Every semester, the Husky Startup Challenge takes student entrepreneurs through bootcamps, where they learn about various aspects of creating a venture from ideation to prototyping. At the end of the program, student founders compete in the Demo Day, presenting their business ideas in two-minute pitches in front of a larger audience.

Musaelyan-Blackmon is developing Exploro — an online platform that will help academic researchers recruit participants for their studies. Recruiting an adequate number of participants, she says, is a crucial aspect of research, which advances scientific discovery or improves health care.

She has been on both sides of this process, she says, as a researcher and as a study participant, and it is currently confusing and tedious for both parties. Researchers, for example, have to do mostly manual marketing of the study by distributing posters, putting them up on community bulletin boards and posting on social media or Craigslist.

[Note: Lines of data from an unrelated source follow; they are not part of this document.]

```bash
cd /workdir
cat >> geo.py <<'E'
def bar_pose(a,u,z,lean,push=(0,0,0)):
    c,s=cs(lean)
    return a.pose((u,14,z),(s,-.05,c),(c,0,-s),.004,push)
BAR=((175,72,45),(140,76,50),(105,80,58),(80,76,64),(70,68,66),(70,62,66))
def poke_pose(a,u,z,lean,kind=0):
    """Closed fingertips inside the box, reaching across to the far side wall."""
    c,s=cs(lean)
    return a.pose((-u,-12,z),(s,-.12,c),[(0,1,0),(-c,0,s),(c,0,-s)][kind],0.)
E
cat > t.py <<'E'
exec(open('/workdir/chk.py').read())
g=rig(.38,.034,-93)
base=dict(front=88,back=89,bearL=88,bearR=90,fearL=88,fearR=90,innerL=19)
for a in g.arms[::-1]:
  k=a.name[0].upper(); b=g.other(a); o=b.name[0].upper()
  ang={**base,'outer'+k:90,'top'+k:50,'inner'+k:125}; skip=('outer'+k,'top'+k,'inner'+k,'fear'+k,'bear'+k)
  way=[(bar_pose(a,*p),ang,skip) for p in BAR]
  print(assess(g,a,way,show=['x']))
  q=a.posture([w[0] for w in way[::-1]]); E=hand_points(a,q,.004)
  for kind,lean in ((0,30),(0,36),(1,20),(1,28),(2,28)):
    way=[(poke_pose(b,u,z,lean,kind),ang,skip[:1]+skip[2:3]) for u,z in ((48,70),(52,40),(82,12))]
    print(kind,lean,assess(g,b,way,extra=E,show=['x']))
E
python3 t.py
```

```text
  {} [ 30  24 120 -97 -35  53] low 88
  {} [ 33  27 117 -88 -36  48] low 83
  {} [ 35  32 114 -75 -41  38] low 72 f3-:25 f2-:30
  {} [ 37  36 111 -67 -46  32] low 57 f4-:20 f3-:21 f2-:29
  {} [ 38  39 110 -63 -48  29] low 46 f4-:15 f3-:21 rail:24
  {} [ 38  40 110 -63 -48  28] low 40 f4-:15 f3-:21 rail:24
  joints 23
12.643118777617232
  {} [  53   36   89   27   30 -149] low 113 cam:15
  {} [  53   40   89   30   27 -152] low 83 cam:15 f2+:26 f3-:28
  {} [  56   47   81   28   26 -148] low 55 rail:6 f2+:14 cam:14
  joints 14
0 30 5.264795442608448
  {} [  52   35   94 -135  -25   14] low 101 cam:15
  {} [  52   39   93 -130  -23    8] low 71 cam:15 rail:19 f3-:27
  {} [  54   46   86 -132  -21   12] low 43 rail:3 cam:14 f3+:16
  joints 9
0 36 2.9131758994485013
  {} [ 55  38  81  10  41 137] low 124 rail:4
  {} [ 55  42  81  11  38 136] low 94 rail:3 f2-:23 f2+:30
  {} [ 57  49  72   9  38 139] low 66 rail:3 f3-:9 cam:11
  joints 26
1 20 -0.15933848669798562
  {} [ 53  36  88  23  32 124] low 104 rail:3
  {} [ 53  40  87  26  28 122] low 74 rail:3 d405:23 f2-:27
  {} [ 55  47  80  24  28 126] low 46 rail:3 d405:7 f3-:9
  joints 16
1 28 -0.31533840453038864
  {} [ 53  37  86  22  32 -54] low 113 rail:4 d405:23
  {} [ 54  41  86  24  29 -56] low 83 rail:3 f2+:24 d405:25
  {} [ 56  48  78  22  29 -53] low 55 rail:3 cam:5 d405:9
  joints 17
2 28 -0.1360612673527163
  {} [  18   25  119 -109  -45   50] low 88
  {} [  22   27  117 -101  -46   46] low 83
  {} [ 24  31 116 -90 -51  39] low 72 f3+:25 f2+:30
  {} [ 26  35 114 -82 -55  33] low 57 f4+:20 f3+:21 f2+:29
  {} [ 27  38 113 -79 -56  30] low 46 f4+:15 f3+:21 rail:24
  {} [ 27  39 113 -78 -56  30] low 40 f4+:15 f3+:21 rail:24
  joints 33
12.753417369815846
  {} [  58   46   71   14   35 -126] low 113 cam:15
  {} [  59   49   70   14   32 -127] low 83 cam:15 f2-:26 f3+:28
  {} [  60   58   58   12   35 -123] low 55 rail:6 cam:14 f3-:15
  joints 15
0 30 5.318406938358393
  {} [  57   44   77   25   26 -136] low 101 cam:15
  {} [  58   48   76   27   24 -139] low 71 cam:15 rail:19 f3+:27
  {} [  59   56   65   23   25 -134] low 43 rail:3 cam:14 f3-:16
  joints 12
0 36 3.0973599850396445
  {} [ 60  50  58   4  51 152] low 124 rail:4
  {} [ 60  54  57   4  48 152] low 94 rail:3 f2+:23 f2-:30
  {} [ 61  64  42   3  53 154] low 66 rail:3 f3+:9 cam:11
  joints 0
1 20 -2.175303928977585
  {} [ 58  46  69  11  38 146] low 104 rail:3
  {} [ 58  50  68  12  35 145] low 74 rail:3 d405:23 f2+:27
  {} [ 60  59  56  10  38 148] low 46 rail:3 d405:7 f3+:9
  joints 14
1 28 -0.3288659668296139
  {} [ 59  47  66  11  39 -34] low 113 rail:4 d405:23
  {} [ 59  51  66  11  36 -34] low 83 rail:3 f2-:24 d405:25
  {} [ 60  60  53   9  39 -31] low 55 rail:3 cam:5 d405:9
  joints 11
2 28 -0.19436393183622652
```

People who want to participate in research don’t always know where to look for such opportunities or have to share personal information to be able to stay in touch with researchers.

Head shot of Alexis Musaelyan-Blackmon.
Alexis Musaelyan-Blackmon, a third-year data science and biology student at Northeastern, says recruiting an adequate number of participants is a crucial aspect of research, which advances scientific discovery or improves health care. Photo by Alyssa Stone/Northeastern University

“This whole process could be streamlined if there was a centralized platform to post all these studies so that researchers can easily connect with people that are applicable for their studies based on their demographics,” Musaelyan-Blackmon says. “And people that want to participate in research can easily find studies that they are eligible for.” 

Clients will be able to use Exploro first via a website, Musaelyan-Blackmon says, and later through a mobile app. The platform will allow researchers to post ads about their studies; potential participants will be able to review details of studies, find the one they are interested in, apply, go through a screening process, sign consent forms, register for the study, conduct all communication with researchers and leave post-study feedback. Researchers may also choose to share the results of the study with the participants or offer some insights.

Exploro doesn’t really have adequate competitors, Musaelyan-Blackmon says, as currently available solutions are either just marketing platforms or solely focused on clinical studies. Exploro will mostly focus on academic research.

Musaelyan-Blackmon says that she would really like to integrate a machine learning component into Exploro in the future. This way the algorithm would analyze participants’ profiles and previous studies they have participated in and provide the best match for a study, improving the success rate of the recruitment. Another feature could be an analytics tool for researchers so they can see how many views their study is getting.